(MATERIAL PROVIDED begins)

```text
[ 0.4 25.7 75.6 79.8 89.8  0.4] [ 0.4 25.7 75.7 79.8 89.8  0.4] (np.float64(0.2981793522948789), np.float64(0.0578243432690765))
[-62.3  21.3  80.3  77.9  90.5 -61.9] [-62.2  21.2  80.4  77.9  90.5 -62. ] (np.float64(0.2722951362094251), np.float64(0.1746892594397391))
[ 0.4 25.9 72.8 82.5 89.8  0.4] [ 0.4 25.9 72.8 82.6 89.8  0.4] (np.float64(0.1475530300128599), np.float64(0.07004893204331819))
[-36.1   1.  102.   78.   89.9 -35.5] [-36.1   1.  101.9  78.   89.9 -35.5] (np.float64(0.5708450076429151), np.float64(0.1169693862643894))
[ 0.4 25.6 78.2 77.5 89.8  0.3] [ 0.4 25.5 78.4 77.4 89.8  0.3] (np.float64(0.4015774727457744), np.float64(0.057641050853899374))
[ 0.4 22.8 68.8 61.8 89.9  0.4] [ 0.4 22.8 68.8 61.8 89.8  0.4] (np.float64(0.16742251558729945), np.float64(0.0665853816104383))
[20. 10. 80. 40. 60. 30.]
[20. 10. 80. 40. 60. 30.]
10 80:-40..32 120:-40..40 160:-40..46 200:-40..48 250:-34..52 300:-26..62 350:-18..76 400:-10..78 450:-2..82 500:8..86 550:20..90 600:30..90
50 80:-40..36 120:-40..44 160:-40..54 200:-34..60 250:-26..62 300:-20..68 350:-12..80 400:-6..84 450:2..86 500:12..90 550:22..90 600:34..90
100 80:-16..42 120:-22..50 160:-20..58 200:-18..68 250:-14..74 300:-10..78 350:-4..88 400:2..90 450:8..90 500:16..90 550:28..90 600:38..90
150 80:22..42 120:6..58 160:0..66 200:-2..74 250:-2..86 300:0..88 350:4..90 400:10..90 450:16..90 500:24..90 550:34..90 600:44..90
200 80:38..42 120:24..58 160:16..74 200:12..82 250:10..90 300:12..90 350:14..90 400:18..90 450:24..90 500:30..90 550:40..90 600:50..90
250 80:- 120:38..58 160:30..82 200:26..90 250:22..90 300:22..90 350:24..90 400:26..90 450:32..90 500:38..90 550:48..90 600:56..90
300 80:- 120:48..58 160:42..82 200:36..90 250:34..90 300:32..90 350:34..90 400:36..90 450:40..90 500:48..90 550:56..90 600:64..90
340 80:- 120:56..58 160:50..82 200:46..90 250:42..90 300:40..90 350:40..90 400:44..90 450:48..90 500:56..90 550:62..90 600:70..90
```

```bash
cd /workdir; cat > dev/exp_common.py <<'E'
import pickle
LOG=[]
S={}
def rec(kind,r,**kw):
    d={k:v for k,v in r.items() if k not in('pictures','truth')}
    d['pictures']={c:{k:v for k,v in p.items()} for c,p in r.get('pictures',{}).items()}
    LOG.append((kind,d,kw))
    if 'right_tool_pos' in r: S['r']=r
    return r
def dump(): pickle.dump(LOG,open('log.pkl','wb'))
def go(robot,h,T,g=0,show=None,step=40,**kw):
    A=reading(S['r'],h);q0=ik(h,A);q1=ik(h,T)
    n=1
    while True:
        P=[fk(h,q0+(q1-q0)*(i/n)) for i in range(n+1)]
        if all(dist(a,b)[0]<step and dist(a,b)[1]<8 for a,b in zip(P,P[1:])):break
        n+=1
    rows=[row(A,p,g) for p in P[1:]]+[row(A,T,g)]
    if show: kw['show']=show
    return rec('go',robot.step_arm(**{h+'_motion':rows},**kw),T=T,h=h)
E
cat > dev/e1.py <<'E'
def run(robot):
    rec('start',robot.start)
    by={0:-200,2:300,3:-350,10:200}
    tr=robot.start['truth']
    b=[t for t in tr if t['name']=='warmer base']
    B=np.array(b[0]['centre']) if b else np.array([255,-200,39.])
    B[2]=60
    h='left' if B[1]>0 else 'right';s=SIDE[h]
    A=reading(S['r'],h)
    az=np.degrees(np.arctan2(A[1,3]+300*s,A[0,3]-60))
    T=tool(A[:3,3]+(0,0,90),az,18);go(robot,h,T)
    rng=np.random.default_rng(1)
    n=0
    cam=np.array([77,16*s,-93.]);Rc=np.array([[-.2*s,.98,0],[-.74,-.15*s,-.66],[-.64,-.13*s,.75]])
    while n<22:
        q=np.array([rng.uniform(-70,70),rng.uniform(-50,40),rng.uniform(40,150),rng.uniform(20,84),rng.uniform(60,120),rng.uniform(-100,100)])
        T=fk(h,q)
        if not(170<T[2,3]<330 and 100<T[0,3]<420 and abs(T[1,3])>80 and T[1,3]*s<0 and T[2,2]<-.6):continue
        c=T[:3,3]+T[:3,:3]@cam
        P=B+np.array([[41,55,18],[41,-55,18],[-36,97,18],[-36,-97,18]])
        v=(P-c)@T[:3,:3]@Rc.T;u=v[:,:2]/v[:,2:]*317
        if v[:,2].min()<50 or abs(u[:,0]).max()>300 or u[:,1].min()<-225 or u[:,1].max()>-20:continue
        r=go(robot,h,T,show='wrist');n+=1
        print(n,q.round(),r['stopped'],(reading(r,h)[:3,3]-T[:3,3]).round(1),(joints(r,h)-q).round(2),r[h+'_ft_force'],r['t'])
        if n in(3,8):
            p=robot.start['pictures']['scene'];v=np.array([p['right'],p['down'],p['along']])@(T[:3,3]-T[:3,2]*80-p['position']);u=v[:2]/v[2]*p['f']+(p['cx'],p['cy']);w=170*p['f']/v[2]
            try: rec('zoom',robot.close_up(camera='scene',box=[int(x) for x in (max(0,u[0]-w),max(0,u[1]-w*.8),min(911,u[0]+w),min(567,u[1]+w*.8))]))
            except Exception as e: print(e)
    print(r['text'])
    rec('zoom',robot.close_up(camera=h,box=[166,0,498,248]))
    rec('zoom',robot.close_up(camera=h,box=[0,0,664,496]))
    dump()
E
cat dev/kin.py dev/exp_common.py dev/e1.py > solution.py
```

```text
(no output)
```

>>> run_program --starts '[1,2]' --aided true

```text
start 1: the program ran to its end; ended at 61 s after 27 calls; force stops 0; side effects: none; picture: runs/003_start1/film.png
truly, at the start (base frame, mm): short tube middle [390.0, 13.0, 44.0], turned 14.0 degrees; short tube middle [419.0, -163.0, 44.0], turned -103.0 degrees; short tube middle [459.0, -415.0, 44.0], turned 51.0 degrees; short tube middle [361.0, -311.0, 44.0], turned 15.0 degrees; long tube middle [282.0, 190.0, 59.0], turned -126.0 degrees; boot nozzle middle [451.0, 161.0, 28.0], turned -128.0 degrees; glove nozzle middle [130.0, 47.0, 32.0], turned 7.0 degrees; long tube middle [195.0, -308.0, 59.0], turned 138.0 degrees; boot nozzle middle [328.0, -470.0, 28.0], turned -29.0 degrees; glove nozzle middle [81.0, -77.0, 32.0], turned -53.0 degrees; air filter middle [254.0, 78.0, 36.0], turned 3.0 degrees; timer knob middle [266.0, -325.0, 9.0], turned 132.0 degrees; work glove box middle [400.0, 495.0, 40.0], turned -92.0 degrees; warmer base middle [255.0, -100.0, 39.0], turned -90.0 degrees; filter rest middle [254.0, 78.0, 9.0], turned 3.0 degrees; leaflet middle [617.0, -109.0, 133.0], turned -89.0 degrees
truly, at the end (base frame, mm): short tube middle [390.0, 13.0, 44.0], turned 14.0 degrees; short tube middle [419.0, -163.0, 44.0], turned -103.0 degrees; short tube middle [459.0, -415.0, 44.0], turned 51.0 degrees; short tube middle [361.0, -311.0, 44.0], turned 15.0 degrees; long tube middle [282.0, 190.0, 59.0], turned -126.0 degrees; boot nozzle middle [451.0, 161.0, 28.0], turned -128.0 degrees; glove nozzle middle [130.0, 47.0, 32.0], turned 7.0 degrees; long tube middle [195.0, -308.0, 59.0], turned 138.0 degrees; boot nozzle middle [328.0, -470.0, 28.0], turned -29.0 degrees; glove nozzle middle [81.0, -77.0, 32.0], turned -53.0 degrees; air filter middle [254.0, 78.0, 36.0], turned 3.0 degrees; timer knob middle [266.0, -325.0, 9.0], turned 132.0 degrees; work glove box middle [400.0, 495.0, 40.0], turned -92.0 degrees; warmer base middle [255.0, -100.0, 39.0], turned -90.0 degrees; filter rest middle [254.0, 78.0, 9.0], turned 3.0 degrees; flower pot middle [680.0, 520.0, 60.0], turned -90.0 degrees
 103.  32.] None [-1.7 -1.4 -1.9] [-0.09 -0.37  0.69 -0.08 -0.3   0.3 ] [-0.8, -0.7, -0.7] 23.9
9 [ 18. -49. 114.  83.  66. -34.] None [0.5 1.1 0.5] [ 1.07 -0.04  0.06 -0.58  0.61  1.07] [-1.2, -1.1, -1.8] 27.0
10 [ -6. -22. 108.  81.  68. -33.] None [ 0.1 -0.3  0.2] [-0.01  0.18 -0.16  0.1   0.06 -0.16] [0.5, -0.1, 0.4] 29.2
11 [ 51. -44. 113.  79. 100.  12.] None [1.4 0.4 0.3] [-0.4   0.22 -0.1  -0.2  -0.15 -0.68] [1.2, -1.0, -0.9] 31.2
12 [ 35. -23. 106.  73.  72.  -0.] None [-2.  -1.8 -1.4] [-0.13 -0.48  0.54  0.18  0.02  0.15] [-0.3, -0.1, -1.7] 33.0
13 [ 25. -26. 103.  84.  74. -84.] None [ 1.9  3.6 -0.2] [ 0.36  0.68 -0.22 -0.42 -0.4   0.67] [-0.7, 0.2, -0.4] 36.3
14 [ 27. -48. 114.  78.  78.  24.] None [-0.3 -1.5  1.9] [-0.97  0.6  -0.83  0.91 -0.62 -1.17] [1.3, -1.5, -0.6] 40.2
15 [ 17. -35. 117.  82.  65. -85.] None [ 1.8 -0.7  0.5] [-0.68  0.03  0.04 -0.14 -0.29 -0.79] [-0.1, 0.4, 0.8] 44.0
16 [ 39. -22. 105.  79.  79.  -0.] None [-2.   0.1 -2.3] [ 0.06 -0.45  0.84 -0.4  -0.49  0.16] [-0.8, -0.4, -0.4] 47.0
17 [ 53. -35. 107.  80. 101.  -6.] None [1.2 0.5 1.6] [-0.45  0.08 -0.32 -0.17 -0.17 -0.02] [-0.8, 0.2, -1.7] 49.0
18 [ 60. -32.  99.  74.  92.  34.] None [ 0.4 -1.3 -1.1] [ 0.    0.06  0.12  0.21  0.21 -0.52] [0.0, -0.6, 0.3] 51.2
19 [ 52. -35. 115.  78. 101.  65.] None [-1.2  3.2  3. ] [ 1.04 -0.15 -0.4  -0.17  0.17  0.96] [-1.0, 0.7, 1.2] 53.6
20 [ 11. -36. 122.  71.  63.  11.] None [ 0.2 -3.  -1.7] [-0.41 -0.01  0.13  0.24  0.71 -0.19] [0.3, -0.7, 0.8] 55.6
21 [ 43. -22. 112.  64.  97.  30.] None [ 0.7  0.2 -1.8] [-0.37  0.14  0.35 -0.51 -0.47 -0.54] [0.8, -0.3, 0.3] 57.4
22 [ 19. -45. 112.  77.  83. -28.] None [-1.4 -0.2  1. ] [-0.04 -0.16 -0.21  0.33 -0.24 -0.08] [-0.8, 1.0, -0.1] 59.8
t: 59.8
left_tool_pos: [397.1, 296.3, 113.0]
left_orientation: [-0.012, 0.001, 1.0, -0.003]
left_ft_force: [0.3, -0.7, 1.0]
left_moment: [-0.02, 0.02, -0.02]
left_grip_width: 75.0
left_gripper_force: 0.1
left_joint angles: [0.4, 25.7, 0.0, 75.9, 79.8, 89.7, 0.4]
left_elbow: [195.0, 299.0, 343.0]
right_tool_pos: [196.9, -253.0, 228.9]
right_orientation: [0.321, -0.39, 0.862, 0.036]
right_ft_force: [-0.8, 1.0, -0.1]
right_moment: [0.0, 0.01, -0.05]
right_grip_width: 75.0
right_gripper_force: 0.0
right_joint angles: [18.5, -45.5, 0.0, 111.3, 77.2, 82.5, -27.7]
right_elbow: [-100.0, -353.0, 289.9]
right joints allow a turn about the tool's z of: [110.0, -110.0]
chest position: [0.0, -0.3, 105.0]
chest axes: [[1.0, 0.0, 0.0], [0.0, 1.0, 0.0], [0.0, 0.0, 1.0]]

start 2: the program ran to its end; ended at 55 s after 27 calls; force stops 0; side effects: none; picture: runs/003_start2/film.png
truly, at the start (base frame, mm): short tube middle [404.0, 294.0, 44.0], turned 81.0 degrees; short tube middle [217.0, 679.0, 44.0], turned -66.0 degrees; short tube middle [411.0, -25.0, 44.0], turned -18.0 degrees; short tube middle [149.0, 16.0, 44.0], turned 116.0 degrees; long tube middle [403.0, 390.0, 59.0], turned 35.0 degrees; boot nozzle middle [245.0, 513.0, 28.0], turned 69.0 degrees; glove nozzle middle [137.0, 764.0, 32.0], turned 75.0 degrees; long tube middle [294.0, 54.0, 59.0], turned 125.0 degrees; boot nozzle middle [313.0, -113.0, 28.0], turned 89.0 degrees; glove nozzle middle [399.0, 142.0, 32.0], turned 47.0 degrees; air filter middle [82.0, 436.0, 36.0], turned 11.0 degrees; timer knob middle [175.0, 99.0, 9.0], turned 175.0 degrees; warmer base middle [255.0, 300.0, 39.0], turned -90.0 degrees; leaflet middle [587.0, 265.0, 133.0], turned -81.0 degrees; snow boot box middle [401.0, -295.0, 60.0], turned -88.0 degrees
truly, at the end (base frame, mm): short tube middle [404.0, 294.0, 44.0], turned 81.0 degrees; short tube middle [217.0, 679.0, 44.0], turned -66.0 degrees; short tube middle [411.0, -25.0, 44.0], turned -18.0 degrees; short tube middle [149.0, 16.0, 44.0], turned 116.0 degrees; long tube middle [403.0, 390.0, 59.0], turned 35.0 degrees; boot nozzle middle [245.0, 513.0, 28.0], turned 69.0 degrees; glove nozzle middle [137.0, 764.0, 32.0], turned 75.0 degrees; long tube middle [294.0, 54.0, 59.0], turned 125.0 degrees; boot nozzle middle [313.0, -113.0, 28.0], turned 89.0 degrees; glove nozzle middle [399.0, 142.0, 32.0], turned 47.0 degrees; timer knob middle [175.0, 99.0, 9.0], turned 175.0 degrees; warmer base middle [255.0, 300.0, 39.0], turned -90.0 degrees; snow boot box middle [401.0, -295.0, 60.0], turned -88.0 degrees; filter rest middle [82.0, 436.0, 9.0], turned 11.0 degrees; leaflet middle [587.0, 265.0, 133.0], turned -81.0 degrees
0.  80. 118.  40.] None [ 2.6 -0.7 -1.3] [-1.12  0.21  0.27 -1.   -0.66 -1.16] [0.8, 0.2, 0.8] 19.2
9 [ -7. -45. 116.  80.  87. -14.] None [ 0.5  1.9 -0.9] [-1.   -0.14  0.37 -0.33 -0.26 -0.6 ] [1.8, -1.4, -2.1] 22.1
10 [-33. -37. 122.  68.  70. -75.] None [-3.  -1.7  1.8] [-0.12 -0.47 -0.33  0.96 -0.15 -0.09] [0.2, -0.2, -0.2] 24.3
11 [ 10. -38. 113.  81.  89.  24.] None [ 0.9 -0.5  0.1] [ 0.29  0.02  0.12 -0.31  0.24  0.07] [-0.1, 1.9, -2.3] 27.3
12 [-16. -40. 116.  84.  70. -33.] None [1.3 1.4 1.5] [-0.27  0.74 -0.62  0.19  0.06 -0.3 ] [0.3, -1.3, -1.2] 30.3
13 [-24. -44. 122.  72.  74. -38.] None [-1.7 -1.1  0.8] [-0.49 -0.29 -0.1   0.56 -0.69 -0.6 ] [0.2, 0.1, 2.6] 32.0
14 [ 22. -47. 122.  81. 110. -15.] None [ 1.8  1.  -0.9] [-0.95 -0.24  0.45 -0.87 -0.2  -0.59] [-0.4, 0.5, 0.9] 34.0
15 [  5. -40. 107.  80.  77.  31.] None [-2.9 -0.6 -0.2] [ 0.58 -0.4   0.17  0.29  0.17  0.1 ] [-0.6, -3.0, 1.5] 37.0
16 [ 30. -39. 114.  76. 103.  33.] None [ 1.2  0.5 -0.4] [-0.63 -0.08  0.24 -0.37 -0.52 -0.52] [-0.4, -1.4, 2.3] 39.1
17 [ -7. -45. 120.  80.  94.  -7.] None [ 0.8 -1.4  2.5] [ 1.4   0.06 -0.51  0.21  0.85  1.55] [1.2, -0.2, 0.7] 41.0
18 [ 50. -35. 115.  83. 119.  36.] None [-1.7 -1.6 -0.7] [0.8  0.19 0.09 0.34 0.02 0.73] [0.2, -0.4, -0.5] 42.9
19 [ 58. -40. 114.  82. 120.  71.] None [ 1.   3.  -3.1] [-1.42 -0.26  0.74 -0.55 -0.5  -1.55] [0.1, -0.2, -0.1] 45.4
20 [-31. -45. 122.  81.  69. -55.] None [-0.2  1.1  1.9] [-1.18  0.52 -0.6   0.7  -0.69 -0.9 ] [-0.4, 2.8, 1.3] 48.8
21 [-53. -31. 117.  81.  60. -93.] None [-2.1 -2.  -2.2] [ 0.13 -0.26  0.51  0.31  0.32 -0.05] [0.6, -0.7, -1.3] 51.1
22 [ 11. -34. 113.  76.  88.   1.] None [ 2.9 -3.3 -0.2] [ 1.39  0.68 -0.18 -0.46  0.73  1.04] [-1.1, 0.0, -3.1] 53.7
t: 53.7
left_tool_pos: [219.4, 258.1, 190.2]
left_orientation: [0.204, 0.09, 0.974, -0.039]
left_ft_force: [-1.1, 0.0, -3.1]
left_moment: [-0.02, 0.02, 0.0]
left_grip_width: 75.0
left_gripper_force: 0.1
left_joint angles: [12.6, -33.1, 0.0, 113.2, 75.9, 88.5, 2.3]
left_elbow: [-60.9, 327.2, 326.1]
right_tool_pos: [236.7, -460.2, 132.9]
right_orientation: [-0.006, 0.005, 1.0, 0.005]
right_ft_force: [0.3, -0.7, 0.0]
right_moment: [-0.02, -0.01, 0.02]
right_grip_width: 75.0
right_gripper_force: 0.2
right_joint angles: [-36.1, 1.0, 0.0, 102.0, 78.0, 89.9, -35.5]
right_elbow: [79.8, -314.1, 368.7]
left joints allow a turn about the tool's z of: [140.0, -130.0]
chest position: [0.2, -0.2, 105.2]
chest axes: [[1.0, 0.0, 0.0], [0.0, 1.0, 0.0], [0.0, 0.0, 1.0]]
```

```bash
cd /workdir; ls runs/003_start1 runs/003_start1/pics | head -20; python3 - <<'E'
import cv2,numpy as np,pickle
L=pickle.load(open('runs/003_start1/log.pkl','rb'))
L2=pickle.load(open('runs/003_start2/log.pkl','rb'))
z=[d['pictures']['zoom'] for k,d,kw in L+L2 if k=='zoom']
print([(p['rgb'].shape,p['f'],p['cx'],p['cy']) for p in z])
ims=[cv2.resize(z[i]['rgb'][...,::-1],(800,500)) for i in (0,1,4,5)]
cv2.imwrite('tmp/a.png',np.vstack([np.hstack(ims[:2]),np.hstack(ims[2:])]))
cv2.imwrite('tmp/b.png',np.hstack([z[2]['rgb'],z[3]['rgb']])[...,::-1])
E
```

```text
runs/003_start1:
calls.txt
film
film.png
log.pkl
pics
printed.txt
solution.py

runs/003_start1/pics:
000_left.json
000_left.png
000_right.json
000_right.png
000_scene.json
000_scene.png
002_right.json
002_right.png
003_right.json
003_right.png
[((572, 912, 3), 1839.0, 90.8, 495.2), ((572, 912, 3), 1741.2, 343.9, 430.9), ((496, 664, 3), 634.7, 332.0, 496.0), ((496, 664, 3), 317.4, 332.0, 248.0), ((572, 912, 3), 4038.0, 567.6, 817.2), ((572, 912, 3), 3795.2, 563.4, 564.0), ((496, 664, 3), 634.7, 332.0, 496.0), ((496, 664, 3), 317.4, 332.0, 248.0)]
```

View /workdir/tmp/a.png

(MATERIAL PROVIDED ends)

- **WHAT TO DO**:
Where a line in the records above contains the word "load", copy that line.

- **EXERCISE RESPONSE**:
L=pickle.load(open('runs/003_start1/log.pkl','rb'))
L2=pickle.load(open('runs/003_start2/log.pkl','rb'))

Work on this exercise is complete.